当時国際的に中国を代表する政権と認められていた「国民党政権」は終戦後に台湾統治を開始すると「台湾の中国化(日本統治時代の否定)」を掲げて強圧政治を開始しました。更にその国民党が中国共産党との内戦に敗れて、大挙して大陸から台湾に逃げてきたので大変なことになりました。国民党は「鄭成功」と同じく台湾に拠点にして中国大陸奪回を大目的にしていたので台湾の非常事態宣言体制は長らく続きました。

中華人民共和国の国連加盟が認めれ、中国経済が世界第二位に躍進すると台湾と中国の関係は大きく変化しました。国民党政府と中国北京政府との接近が始まりました。中国政府も「台湾は昔から中国」だったと考えていますから、体制の違いこそあっても「中華思想」という点では変わりありません。そんな時代の流れで表面に現れてきたのが「台湾は中国ではなく独自の民族国家である」という発想でした。

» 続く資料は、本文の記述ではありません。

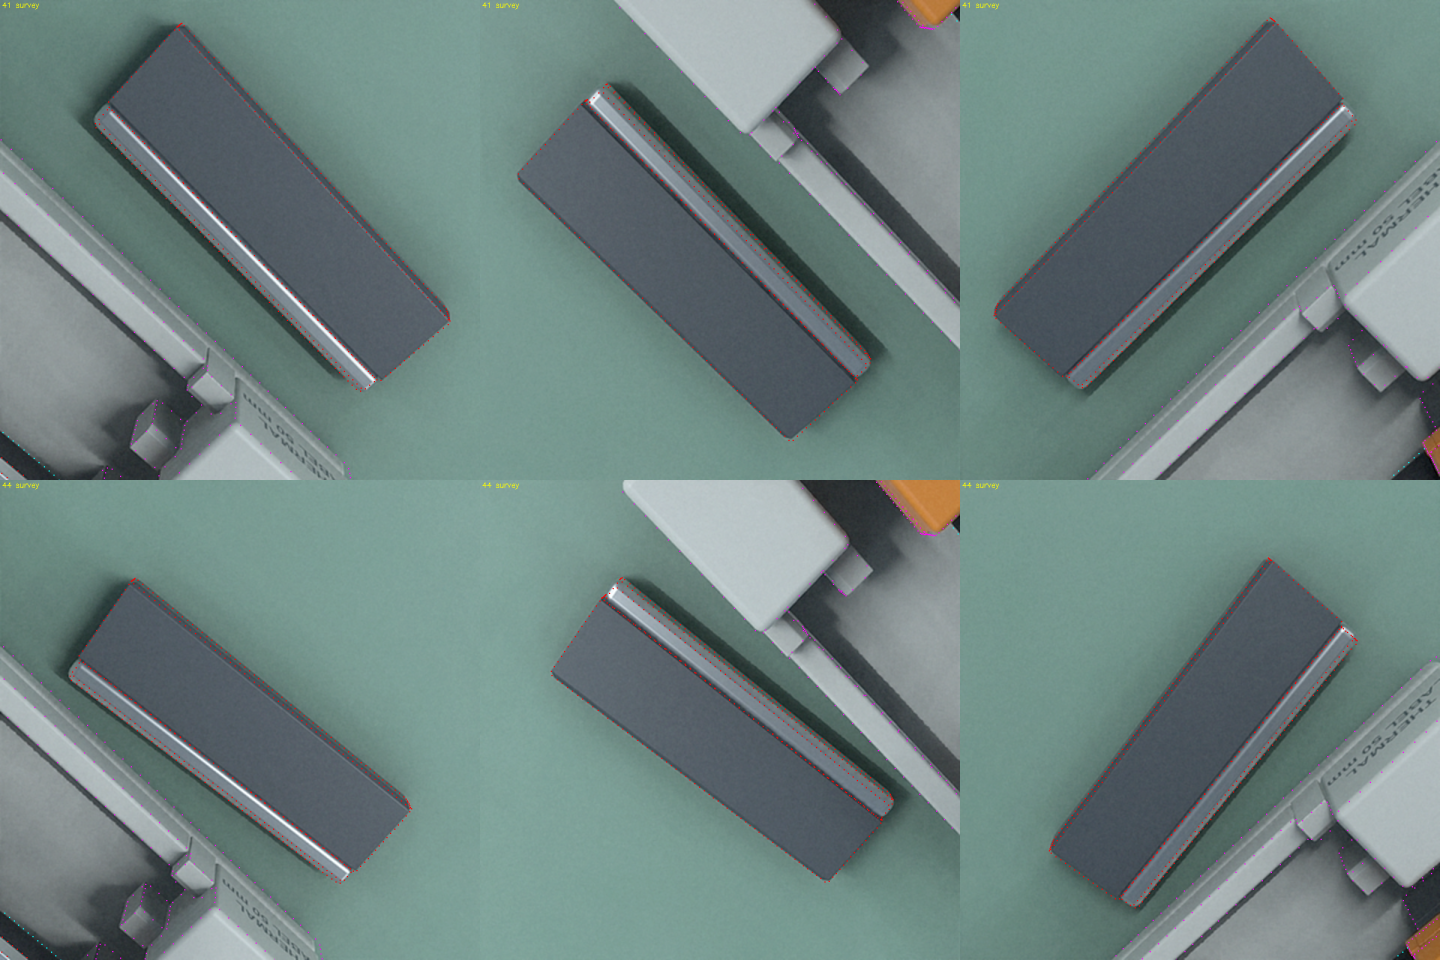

台湾が中国とは別の「民族国家」として道を選ぶと色々なメリットがあると思います。国際関係でいうと、中華人民共和国とは別に国連に堂々と加入することができるでしょう。オリンピックとか国際的なスポーツイベントに中国とは別に堂々と参加することができるでしょう。しかし台湾は決してその道を急いで突き進もうとはしていません。国民党・中国大陸からやってきた人々の考えとか、中華人民共和国の動きとか、周囲の状況をじっくり観察して慎重に進めているように見えます。

世界の多くの地域で民族的な対立で紛争が起こっていますが、台湾が過激な行動に走らずじっくりと着実に平和的に自分たちのアイデンティティを確立しようとしている方法が問題解決の先例になれば素晴らしいと思います。